Em seguida, outra reviravolta: sua arquifamosa série de "Mulheres" (1948-1955), em que a forma de uma mulher sentada parece mero pretexto para os traços velozes e as cores discrepantes. As figuras mais definidas voltam a sumir a partir de 1955 e, com uma exceção ou outra, a pintura fica assim até as últimas telas. Mas isso nada quer dizer: há um grau representativo evidente em todas elas.
Os títulos são, por exemplo, "Fevereiro", "Subúrbio em Havana", "Madrugada de Dedos Róseos". Nas tonalidades, na composição das áreas de cor, o holandês de Kooning mostra a vitalidade dos amplos espaços da América. Dá mais que pistas para essa leitura realista: um grupo de pinceladas azuis-celestes no alto do quadro, um clarão amarelo à meia altura, um marrom terroso atravessado verticalmente.
Como Cézanne, procura recriar a expressão motivada por um objeto externo na construção de campos cromáticos e ritmos significativos.
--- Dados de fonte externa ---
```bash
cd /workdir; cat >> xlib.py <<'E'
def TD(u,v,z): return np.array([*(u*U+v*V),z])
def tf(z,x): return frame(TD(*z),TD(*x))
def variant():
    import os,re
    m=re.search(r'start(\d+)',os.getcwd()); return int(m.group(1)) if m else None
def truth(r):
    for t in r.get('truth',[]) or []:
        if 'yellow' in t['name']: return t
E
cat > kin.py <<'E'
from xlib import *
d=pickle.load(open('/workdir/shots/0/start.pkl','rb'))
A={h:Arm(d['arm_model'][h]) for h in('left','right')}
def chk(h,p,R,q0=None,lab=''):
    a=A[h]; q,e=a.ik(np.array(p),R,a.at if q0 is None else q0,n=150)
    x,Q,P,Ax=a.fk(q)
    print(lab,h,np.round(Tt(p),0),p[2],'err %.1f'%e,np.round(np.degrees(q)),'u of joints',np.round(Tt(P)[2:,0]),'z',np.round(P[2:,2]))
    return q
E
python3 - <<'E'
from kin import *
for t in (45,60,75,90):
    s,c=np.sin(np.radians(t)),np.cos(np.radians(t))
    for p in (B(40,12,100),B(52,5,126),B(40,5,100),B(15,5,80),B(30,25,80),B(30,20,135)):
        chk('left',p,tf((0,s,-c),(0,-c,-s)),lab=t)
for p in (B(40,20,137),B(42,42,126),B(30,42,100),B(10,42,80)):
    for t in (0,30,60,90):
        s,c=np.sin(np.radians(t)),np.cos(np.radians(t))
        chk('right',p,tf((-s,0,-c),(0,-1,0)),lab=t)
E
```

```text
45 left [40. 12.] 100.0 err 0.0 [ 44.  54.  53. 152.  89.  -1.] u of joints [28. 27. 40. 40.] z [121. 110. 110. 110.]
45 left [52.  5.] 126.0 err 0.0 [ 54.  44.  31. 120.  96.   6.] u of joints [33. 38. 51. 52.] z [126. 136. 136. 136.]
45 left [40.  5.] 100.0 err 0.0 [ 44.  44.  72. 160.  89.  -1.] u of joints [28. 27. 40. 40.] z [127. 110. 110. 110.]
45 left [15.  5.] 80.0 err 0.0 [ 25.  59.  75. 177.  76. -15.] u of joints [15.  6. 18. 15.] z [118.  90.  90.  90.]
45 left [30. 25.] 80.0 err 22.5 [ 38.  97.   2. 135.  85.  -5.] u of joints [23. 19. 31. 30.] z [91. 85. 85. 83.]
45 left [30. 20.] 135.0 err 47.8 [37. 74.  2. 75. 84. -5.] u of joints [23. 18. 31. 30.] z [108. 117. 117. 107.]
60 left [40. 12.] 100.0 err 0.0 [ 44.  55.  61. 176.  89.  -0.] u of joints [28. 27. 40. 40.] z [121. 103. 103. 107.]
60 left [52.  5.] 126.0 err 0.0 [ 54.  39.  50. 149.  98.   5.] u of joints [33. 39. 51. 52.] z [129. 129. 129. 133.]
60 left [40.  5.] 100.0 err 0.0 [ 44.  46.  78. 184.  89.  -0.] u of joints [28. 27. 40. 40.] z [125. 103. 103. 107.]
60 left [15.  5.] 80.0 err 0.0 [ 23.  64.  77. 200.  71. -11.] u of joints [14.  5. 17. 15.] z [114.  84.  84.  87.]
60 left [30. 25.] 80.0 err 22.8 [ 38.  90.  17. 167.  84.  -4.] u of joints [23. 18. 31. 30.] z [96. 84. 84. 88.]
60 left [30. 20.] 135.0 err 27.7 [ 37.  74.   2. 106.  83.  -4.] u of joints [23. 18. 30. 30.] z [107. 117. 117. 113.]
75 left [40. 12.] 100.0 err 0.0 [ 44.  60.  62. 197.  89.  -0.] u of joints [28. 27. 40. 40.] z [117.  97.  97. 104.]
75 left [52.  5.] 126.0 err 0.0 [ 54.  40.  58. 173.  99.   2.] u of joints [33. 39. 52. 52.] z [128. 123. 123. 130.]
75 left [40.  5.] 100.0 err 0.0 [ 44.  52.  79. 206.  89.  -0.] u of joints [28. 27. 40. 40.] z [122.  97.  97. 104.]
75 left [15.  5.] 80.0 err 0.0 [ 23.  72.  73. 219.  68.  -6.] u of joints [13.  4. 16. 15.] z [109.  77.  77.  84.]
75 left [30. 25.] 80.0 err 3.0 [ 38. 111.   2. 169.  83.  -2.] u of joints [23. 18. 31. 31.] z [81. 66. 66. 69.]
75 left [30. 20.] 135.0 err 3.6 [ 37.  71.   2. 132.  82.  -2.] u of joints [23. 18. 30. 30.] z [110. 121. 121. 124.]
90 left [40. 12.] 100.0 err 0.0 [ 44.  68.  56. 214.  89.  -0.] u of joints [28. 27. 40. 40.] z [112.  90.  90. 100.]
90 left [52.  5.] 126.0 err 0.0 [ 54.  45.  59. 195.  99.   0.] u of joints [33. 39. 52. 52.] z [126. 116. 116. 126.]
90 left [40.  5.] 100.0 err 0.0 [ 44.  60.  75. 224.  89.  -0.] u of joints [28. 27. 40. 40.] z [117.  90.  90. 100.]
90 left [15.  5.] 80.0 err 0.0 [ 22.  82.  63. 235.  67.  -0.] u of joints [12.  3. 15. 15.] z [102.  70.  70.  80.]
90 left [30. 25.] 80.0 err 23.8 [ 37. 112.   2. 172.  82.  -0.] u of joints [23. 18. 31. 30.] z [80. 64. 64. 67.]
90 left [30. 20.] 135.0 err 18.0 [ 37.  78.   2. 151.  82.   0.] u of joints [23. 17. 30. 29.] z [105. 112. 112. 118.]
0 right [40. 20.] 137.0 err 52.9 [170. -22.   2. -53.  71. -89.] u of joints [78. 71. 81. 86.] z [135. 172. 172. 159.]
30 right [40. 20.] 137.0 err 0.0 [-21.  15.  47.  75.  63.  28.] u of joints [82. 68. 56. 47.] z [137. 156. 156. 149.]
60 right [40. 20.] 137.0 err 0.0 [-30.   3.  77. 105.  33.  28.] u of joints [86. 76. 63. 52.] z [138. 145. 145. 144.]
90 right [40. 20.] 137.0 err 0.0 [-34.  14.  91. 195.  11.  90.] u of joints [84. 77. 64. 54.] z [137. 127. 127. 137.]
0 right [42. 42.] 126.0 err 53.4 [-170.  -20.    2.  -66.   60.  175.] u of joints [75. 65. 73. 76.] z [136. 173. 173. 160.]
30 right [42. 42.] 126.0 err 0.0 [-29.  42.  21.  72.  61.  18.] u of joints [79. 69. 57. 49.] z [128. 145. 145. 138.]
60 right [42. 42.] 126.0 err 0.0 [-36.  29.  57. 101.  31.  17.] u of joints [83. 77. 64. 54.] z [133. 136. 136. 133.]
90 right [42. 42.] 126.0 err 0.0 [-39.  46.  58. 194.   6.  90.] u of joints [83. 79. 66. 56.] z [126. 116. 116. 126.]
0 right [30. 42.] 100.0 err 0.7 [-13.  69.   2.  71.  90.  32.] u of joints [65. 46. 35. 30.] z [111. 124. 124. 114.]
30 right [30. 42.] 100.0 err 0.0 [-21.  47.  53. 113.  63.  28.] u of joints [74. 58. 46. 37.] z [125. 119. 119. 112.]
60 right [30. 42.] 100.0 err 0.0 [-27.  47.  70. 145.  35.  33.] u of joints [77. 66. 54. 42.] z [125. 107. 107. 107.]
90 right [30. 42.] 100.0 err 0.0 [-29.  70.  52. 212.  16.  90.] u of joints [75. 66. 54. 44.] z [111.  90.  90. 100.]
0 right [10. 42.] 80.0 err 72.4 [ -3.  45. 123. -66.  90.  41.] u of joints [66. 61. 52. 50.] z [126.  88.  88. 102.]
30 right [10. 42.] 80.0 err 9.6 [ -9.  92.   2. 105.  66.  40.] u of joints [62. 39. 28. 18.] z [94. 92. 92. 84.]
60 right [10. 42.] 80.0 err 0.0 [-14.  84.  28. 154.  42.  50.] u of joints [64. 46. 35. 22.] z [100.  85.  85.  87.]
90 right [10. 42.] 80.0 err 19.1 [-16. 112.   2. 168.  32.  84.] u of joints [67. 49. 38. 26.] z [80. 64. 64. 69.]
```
A árvore não está nítida? Dane-se a nitidez, dane-se a certeza –é o que diz a pintura de de Kooning. Se isso é decadente, libidinoso, não importa. É de uma plasticidade única.
Papel de parede
O mesmo não se pode dizer da pintura de Cy Twombly. Da segunda geração de expressionistas abstratos, Twombly é também do segundo time. É um grande pintor, e sua última fase é o que mais sustenta a afirmação; mas é irregular, tem fracassos evidentes.
Ainda que Robert Hughes, da revista "Time", ache que o tema de Twombly é mesmo o fracasso, um fracasso é sempre um fracasso.
E o que é um fracasso numa pintura expressionista abstrata? É uma falha na "organização da energia emocional ou mental na tela", para usar a frase de Rosenberg. A falha converte a pintura expressionista abstrata em, segundo o mesmo autor, "papel de parede apocalíptico" –no que todos os seguidores do movimento acabaram caindo.
Irônico que a grande pintura abstrata seja a que parte de esquemas (a topografia, em Mondrian) ou a que recrie estados de espírito (o jazz, também em Mondrian).
Palimpsesto
O ponto de partida de Twombly é o palimpsesto –o texto que é escrito sobre outro texto, este mal apagado. O texto, em Twombly, são os rabiscos e garranchos que as crianças fazem quando estão aprendendo a escrever.
Aí mora o problema: não se trata de um esquema nem de um estado de espírito. Como esquema, é primário, mera imitação dos garranchos; como ritmo, é pobre, não domina a tela, não tem a presença dos enlaçamentos de Pollock ou pinceladas de de Kooning.
Significativamente, o melhor de Twombly surge a partir de 1975, quando incorpora um formato narrativo ou a representação real em sua pintura. Nas últimas telas, da série "Quatro Estações", atinge um prodígio de tradução e sensualidade plástica.